Historically, cell phones provided by an employer to its employees for business use were deductible to the employer and excludable from the employee’s income as a “working condition fringe benefit”, subject to stringent recordkeeping requirements. However, the Small Business Jobs Act of 2010 removed the cell phones from the definition of listed property for tax years beginning after December 31, 2009. As a result, employers could arguably exclude the value of certain employer-provided cell phones from employee wages without complying with the substantiation requirements applicable to other employer provided property.

This new guidance offers good news for employers. Pursuant to Notice 2011-72, an employee’s use of an employer-provided cell phone for reasons related to the employer’s trade or business will be treated as a working condition fringe benefit and excludable from the employee’s income if the cell phone is issued primarily for business reasons. A cell phone is considered to be issued primarily for business purposes if there are substantial reasons relating to the employer’s business for providing the employee with a cell phone (other than to provide compensation to the employee). But perhaps the best news for employers is that any substantiation requirements that would otherwise be needed to take a deduction will be deemed to be satisfied. The Notice also clarified that the value of any personal use by the employee of the employer-provided cell phone will be excludable from the employee’s gross income as a “de minimis fringe benefit”.
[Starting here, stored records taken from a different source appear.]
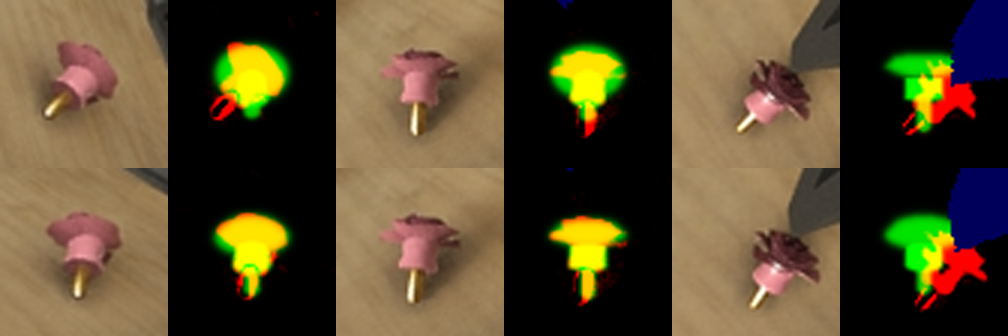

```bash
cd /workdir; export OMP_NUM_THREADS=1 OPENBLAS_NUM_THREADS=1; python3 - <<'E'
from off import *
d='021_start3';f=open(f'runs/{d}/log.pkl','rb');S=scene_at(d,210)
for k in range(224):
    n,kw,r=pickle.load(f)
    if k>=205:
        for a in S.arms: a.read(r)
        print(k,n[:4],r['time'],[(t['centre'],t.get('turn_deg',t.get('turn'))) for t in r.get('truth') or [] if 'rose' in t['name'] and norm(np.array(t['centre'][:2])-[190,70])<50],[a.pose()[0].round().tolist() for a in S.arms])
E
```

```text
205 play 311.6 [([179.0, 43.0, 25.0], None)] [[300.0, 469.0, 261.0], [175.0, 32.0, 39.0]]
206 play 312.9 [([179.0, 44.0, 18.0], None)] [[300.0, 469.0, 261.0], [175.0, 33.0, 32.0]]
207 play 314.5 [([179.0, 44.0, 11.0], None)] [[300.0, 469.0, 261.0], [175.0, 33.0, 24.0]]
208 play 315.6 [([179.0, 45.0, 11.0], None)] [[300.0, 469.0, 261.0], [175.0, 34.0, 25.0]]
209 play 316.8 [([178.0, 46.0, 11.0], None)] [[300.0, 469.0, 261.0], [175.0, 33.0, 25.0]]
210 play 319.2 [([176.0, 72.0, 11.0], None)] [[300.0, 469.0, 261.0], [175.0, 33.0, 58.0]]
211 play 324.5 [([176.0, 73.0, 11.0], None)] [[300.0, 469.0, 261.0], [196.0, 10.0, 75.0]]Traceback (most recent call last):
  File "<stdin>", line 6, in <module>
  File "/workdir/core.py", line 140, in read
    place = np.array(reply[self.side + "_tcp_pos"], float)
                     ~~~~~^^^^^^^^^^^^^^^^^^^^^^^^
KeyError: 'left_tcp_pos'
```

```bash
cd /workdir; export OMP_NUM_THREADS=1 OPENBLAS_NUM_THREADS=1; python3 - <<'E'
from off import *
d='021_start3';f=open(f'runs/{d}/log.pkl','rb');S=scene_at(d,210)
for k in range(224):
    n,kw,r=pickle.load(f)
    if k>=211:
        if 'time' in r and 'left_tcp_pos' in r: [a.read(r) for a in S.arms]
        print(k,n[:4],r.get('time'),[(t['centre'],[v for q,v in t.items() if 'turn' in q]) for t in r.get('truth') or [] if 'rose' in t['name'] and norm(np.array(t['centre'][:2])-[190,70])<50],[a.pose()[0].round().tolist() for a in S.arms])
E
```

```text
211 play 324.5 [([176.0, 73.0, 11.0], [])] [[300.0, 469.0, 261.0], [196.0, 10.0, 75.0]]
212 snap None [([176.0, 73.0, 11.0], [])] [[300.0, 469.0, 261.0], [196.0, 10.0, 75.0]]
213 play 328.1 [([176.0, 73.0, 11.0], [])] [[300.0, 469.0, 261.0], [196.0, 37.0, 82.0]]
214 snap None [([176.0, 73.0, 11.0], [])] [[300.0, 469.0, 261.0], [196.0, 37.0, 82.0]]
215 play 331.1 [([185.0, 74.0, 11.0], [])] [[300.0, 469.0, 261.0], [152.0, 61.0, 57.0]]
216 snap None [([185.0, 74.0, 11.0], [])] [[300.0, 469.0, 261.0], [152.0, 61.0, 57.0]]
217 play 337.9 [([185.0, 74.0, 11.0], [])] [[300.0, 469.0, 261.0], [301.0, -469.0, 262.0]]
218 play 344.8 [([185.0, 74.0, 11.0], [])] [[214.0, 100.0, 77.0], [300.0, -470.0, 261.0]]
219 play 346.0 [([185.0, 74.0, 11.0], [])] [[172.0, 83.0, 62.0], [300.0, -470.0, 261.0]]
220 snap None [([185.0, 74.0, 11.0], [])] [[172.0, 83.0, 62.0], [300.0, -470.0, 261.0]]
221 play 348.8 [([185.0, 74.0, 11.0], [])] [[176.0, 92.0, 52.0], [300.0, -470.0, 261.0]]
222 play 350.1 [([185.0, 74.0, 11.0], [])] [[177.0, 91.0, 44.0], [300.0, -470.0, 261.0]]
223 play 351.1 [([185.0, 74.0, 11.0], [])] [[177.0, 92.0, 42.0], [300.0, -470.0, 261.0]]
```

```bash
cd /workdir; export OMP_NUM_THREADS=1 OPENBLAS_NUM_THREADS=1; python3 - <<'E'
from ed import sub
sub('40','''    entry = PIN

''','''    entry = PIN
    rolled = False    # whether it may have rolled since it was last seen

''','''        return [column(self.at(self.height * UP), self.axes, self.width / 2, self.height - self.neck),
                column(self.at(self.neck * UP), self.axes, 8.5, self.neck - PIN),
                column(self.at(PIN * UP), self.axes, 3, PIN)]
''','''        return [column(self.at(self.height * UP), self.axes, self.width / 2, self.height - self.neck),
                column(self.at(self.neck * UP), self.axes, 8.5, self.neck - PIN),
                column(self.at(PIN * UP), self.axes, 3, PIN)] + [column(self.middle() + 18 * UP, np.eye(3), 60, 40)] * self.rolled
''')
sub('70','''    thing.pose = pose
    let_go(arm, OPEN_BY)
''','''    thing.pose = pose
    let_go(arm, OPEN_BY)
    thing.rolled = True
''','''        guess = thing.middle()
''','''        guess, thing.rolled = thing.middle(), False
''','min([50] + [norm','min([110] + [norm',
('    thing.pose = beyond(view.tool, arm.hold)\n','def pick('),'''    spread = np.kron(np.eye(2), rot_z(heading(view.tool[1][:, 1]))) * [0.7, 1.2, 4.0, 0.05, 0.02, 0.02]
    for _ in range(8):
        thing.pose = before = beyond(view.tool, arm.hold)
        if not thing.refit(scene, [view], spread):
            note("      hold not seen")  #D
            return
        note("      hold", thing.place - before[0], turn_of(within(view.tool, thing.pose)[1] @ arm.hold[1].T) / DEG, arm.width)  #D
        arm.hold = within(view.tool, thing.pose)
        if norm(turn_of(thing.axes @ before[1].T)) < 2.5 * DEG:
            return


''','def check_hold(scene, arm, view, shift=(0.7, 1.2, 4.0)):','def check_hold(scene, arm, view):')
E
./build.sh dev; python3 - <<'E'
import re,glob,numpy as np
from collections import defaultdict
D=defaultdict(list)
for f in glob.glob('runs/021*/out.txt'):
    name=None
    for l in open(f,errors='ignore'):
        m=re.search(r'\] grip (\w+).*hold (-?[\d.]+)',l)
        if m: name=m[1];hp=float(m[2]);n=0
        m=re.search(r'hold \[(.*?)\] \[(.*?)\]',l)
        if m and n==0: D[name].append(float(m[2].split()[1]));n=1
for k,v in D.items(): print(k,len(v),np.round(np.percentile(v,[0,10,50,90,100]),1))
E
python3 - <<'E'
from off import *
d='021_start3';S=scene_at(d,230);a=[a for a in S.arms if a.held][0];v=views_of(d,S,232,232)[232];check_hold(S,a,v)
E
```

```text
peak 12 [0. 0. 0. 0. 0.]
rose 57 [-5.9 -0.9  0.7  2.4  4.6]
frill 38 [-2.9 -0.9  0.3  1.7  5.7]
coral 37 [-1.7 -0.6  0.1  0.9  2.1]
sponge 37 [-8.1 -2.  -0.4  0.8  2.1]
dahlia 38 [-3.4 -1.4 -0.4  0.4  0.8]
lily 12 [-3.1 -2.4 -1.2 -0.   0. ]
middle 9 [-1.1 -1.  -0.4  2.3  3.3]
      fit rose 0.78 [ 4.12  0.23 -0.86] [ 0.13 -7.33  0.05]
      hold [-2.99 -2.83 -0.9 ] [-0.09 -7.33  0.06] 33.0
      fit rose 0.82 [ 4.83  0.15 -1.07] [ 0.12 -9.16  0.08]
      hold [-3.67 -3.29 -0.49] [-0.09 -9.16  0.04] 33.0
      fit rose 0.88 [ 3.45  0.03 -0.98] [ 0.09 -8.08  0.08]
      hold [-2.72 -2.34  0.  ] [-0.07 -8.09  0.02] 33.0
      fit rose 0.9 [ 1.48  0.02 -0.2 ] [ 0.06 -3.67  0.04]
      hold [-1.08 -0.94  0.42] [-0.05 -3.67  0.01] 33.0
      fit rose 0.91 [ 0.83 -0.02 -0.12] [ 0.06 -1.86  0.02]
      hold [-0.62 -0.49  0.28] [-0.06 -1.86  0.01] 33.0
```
Simultaneous with the issuance of Notice 2011-72, the SB/SE Director of Examination issued an IRS Memorandum to all field examiners, dated September 14, 2011, providing interim audit guidance on employer reimbursement to employees for expenses relating to use of their personal cell phones for business purposes. Where employers, for substantial business reasons, require employees to maintain and use their personal cell phones for business purposes, reimbursement by the employer of employees’ cell phone expenses will not result in wages to the employees. However, the employees must maintain the type of cell phone coverage that is reasonably related to the needs of the employer’s business, and the reimbursement must be reasonably calculated so as not to exceed expenses the employees actually incurred in maintaining the cell phone. Additionally, the reimbursement for business use of the employee’s personal cell phone cannot be a substitute for a portion of the employee’s regular wages.

Examples of substantial noncompensatory business reasons for requiring employees to maintain personal cell phones and reimbursing them for their use include: (1) the employer’s need to contact the employee at all times for work-related emergencies; and the (2) the employer’s requirement that the employee be available to speak with clients at times when the employee is away form the office or at times outside the employee’s normal work schedule.

Notice 2011-72 is applicable to any use of an employer-provided cell phone occurring after December 31, 2009.